Зато Аврам, прямодушный и благородный, как библейский посланник, с места в карьер объявил Леону, зачем, собственно, его разыскивал. Правда, все-таки дождался, пока Шаули смоется, вежливо сославшись неважно на что. Потом Леона беспокоило: не попросил ли Аврам его с самого начала очистить сцену? И чем это объяснил, и насколько Шаули осведомлен? (Никогда этого так и не выяснил.)
Зато Аврам, выхлебав свой чай, пропотев и налив себе еще, задушевно и грустно сказал:
– Щенок! Как ты смел так поступить с матерью!
И едва Леон понадеялся, что Аврам не знает подробностей и что Владка ему нагрузила вагон и тележку своего фирменного вранья, как тут же и выяснилось: именно в этот раз – единственный в своей жизни – его мать принесла в большие и добрые ладони Аврама чистую правду, омытую слезами ее кружовенных глаз. И теперь тот протягивал эти ладони к Леону, потрясал ими, закрывал ими свои прекрасные, ничуть не потускневшие от времени глаза-маслины, разглаживал скатерть на столе, качая плешивой головой:
– Как ты смел назвать «швалью» целый народ?! Разве у араба не та же кровь, не то же сердце, не та же боль?! И даже если мы лютые враги на этой земле, даже если мы пытаемся высудить у Всевышнего наследие праотца нашего Авраама – разве нам следует друг друга презирать?
…Ну, и так далее, и тому подобное, в самом возвышенном тоне. Смешной толстяк – лучший человек из тех, кого Леон встретил в жизни, – продолжал декламировать ему, похолодевшему (если она Авраму все выложила, этак она каждой кошке в подъезде объявит, от кого у нее сыночек), вечные, прекрасные и пустейшие идеи свободы, равенства и, без сомнения, братства:
– Может, ты вообще брезгуешь нами, восточными людьми? – подозрительно спросил Аврам, оборвав свой гуманистический монолог. – Может, тебе противны и мы, парси, которые…
Тут Леон застонал и поступил единственно возможным образом: обнял эту благородную добрую тушу, погрузился лбом в широченную мягкую грудь и уперся в круглый живот, прогремевший в ответ связкой ключей, где висел ключ и от их полуподвала, за который – надо отдать Авраму должное – они забывали платить ему уже много лет.
И хотя Леон обещал толстяку «прийти и повиниться, и ноги матери целовать», никуда он, конечно, не пошел и ничего не целовал: перетопчется, зараза. Но в одно прекрасное утро, дождавшись, когда Владка вырулит из дома и отбудет в вечно неизвестном направлении, вошел в квартирку, вытащил из шкафа кларнет, пробежался по регистрам, выдул несколько пассажей.

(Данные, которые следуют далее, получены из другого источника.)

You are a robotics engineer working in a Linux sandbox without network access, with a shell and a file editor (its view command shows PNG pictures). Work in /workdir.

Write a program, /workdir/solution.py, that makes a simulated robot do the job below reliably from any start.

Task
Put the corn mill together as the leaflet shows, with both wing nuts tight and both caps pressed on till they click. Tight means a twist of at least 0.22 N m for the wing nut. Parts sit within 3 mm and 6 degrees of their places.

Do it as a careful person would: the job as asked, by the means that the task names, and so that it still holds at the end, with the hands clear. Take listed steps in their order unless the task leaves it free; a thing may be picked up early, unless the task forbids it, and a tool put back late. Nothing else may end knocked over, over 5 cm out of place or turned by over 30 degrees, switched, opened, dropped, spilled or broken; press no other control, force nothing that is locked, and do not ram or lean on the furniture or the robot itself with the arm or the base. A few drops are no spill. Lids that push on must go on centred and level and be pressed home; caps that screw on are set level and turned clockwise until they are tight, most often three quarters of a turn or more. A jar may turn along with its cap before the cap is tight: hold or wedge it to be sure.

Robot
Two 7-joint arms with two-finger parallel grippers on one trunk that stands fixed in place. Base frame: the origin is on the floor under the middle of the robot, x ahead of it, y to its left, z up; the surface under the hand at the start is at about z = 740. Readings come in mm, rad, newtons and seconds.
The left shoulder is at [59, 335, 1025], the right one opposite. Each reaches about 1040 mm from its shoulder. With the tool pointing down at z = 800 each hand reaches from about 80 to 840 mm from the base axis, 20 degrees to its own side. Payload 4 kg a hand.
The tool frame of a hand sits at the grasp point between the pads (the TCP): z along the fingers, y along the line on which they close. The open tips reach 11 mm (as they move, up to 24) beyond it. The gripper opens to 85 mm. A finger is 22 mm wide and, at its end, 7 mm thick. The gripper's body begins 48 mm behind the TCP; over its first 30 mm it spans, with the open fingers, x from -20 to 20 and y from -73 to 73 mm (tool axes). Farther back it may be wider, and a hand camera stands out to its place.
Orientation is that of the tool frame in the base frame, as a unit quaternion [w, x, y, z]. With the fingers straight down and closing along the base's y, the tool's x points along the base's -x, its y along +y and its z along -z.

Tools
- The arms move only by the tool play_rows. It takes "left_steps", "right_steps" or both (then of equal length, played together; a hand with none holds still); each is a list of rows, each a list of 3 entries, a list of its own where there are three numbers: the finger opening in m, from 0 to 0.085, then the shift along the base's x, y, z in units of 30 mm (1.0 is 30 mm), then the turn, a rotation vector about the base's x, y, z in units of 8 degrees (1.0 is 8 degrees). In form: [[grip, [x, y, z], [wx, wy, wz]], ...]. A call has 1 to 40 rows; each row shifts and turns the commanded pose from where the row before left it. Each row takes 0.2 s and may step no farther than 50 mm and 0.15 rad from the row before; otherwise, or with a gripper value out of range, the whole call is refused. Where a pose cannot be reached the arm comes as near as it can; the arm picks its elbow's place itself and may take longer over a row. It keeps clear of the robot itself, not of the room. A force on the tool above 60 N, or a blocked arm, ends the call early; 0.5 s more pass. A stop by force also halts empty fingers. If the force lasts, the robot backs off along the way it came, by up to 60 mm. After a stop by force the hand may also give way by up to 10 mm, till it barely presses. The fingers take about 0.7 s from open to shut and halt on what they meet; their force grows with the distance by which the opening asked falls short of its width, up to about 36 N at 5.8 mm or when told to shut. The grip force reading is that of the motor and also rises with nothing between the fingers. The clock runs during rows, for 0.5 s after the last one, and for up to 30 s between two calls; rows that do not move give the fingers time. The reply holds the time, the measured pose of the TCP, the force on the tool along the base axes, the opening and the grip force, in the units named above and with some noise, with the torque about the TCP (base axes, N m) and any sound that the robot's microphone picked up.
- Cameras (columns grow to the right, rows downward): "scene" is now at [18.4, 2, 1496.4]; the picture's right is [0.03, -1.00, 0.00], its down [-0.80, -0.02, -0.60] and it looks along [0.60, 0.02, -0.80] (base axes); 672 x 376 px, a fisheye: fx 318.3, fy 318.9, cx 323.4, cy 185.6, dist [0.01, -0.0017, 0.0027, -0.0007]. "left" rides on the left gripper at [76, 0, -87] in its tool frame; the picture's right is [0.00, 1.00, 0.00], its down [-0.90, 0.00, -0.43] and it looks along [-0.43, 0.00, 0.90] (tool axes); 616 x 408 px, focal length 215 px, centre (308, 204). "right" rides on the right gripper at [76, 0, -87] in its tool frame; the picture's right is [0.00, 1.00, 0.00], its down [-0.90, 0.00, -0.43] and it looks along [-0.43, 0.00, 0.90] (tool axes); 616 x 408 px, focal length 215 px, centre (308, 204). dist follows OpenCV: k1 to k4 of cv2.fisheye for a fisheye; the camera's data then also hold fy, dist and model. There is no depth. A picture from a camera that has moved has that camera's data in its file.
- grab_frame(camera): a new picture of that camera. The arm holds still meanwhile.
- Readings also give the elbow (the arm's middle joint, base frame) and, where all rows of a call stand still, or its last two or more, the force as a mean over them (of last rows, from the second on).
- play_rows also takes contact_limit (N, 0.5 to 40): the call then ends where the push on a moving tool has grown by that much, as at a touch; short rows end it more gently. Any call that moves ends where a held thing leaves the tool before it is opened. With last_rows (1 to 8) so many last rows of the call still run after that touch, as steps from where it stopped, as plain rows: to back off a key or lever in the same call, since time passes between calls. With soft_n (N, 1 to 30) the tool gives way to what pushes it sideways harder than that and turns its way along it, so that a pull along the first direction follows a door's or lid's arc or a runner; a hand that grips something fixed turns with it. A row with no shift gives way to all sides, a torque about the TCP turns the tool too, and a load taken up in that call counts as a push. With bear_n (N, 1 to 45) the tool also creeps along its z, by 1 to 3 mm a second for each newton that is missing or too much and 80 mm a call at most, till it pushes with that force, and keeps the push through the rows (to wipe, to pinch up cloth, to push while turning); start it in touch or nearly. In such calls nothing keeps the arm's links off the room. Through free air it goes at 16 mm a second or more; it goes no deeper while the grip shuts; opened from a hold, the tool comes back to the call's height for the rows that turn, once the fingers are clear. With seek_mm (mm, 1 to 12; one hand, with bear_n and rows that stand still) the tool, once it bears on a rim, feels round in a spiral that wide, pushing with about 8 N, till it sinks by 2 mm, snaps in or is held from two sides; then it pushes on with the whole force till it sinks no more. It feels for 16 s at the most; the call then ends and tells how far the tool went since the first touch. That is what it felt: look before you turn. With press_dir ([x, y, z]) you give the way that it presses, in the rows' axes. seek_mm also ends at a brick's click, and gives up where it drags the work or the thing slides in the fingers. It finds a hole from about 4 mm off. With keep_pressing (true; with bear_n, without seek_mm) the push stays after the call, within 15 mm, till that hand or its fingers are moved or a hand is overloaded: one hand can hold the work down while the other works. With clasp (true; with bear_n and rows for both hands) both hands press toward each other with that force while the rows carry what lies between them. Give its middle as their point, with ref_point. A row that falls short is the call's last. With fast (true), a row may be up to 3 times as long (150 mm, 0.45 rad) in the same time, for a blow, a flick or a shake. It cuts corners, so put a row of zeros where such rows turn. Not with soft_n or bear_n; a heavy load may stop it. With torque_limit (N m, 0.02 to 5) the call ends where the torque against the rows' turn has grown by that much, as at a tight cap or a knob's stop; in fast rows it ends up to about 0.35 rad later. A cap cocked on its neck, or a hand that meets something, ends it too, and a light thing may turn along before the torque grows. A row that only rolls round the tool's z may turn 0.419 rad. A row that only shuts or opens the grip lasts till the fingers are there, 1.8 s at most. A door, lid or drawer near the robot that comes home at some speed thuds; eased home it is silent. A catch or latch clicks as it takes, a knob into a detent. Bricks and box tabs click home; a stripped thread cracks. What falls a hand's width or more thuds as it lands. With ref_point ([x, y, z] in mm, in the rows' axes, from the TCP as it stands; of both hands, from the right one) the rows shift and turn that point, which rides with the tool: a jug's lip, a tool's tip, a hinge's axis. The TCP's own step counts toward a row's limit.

Подумал с волнением: будто губ от мундштука не отрывал! И вдруг почувствовал такой прилив сил, такую радость, такой взмыв освобождения и надежды… Спасибо, Иммануэль, спасибо тебе!
Вытянув из-под кушетки чемодан, быстро и экономно, чувствуя себя вором, побросал в него кое-какую одежду, застегнул и уже направился к двери – но вернулся с порога.
Где-то в глубинах шкафа мирно спал саквояж с «венским гардеробом» Барышни. Оставлять его было опасно: Владка запросто могла выкинуть «старье» в очередном приступе расчистки жизни. На раскопки ушло еще минут десять, и вот уже упакованы и сложены в бессмертный саквояж были Барышнино платьице (кружева валансьен), Барышнин гобелен и две старые фотографии: подарившая Леону имя таинственная испанка Леонор в дурацком «парике парубка» и юная трогательная Эська с кенарем. («Знаешь, когда Николай Каблуков испарился, я пошла в фотографию и забрала вторую карточку, – сказала она. – Просто хотелось увериться, что мне ничего не приснилось».)
Так Леон и отбыл к Шаули – свободный, собранный, с кларнетом в руках. Шаули спросил:
– Ты ко мне с приданым? – но в душу лезть не стал. Как и любой профессионал в своем деле, он обладал некоторой неспешной мягкостью.
Оба они были кое-чему обучены, и хотя принадлежали разным конторам и после командировок заполняли разные бланки расходов, сдавая их в разные бухгалтерии, были верными работягами и умели многое: красть, обыскивать помещения, не оставляя ни малейшего следа; подбирать ключи к замкам, переснимать бумаги; когда надо – убивать, когда надо – бежать и прятаться. Друг другу близки были, как никто, и предпочитали зря не мусорить.